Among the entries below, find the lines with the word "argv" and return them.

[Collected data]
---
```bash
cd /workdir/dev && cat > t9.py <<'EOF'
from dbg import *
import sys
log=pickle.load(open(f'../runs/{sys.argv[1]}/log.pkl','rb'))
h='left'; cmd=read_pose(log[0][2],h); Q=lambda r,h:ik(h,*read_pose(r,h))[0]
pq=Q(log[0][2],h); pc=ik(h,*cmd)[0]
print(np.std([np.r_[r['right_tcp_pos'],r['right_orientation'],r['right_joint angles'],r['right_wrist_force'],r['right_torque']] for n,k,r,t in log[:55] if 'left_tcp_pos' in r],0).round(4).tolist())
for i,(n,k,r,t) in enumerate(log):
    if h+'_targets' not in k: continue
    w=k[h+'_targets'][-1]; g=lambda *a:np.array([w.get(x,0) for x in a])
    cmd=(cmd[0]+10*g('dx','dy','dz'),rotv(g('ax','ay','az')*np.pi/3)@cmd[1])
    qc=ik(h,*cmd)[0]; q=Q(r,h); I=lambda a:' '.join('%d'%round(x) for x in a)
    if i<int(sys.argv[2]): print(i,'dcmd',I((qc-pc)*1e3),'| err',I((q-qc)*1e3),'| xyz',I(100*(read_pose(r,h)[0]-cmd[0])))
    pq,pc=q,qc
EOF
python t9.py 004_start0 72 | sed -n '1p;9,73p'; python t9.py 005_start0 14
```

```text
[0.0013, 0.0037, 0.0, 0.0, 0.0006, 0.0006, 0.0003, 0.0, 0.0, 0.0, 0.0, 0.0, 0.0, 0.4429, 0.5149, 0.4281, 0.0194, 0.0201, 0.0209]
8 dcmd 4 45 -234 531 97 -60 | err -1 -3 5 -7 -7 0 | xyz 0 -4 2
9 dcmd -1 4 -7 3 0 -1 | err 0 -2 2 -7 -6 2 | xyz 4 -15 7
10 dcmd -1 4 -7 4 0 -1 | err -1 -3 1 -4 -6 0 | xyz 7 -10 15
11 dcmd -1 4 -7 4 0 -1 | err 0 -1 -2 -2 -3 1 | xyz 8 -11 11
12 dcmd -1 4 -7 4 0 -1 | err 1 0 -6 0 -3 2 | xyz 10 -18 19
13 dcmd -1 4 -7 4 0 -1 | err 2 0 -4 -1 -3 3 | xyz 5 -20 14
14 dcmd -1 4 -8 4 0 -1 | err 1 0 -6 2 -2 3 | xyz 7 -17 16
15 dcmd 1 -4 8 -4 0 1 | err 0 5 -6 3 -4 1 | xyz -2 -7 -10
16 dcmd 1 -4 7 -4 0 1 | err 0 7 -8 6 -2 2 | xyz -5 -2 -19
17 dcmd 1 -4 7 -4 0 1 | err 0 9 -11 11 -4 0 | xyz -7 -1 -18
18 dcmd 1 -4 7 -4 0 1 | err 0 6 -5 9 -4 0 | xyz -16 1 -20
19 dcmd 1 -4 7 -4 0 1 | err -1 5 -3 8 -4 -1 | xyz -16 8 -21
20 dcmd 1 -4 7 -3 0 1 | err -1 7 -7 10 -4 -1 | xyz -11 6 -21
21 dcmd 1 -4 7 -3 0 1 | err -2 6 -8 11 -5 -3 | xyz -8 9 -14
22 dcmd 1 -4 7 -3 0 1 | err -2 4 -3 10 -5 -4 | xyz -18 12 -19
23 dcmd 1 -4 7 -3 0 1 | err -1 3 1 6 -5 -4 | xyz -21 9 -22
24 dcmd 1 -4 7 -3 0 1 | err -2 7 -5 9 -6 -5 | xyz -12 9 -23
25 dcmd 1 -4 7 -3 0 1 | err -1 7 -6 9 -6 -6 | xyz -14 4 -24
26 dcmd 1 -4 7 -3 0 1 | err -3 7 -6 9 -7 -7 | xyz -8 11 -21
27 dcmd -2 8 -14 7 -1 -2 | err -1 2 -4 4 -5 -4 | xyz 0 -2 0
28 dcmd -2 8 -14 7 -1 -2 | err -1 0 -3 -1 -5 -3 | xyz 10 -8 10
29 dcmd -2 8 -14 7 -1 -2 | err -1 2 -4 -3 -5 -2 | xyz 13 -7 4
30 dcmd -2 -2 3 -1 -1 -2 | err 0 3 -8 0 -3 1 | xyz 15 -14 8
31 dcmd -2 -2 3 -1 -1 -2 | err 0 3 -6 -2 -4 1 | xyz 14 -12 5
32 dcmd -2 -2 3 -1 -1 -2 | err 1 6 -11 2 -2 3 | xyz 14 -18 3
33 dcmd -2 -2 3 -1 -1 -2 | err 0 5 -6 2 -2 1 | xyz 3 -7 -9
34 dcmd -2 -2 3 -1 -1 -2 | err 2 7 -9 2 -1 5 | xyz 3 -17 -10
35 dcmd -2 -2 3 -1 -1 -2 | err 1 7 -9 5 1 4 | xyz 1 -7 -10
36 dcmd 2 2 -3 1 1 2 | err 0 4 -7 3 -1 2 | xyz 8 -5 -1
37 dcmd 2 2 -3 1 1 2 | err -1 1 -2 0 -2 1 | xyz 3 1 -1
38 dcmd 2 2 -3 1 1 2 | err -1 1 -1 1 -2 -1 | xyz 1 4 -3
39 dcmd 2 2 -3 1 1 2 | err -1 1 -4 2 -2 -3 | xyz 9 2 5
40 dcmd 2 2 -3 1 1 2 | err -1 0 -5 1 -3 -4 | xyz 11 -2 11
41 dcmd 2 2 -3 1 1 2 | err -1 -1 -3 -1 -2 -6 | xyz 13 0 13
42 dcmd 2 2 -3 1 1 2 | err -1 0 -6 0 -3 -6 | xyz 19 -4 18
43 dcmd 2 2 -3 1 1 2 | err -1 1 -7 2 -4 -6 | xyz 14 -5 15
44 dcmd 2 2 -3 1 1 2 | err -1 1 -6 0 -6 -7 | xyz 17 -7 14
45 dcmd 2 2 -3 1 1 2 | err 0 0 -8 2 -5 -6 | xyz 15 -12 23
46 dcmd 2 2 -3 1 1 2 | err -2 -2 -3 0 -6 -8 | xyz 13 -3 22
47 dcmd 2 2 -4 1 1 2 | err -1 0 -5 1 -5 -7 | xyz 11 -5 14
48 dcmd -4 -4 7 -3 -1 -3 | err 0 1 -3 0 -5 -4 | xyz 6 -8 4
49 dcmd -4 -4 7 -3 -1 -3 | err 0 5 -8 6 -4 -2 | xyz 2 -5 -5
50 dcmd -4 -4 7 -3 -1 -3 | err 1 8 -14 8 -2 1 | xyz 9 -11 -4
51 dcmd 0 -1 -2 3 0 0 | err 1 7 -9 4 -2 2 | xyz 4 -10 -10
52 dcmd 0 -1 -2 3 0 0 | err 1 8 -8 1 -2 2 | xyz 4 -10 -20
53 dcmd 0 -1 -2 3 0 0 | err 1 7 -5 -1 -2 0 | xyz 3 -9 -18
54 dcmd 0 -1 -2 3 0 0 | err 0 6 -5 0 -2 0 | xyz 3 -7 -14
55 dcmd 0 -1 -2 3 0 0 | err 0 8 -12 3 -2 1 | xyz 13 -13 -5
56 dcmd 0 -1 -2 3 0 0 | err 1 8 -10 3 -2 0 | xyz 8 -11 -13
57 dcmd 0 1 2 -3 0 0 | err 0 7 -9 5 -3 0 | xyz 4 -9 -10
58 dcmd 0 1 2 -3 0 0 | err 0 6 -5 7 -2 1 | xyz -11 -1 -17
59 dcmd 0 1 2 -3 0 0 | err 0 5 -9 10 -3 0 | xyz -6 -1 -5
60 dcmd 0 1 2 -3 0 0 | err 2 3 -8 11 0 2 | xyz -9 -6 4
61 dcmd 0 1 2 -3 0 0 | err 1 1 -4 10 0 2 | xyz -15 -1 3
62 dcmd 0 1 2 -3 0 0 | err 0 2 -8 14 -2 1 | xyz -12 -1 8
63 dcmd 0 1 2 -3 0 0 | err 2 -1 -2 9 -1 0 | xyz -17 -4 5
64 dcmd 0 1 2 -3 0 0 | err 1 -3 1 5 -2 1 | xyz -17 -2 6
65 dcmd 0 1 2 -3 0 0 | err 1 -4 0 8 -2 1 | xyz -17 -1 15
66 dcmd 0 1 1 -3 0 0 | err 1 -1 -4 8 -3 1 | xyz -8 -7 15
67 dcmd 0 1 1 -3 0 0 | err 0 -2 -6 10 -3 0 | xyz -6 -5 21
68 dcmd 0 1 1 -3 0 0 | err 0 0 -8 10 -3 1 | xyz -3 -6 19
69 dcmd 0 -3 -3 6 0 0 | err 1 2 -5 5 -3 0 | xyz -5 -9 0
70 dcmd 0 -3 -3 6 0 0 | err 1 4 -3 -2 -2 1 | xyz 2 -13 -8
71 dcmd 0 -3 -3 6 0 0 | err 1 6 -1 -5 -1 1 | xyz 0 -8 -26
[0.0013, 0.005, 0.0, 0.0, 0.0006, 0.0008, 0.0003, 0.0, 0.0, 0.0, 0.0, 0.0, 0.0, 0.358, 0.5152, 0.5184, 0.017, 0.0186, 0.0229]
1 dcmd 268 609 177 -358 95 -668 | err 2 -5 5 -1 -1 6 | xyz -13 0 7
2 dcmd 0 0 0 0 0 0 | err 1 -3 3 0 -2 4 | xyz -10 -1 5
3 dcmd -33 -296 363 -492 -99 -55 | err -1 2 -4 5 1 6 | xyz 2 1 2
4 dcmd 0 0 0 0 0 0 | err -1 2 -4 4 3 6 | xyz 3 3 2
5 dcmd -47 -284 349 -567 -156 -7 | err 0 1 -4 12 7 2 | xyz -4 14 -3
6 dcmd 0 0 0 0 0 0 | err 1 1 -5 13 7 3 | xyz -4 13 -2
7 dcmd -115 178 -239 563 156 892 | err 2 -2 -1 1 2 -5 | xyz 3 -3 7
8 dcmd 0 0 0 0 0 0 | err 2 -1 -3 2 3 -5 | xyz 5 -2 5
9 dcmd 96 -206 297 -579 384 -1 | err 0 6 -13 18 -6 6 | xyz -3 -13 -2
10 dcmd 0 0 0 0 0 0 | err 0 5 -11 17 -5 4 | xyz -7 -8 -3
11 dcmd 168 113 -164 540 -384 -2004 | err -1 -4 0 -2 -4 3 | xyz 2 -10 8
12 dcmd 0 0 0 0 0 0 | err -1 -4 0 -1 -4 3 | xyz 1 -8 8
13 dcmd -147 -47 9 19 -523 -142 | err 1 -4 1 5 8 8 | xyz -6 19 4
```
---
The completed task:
log=pickle.load(open(f'../runs/{sys.argv[1]}/log.pkl','rb'))
    if i<int(sys.argv[2]): print(i,'dcmd',I((qc-pc)*1e3),'| err',I((q-qc)*1e3),'| xyz',I(100*(read_pose(r,h)[0]-cmd[0])))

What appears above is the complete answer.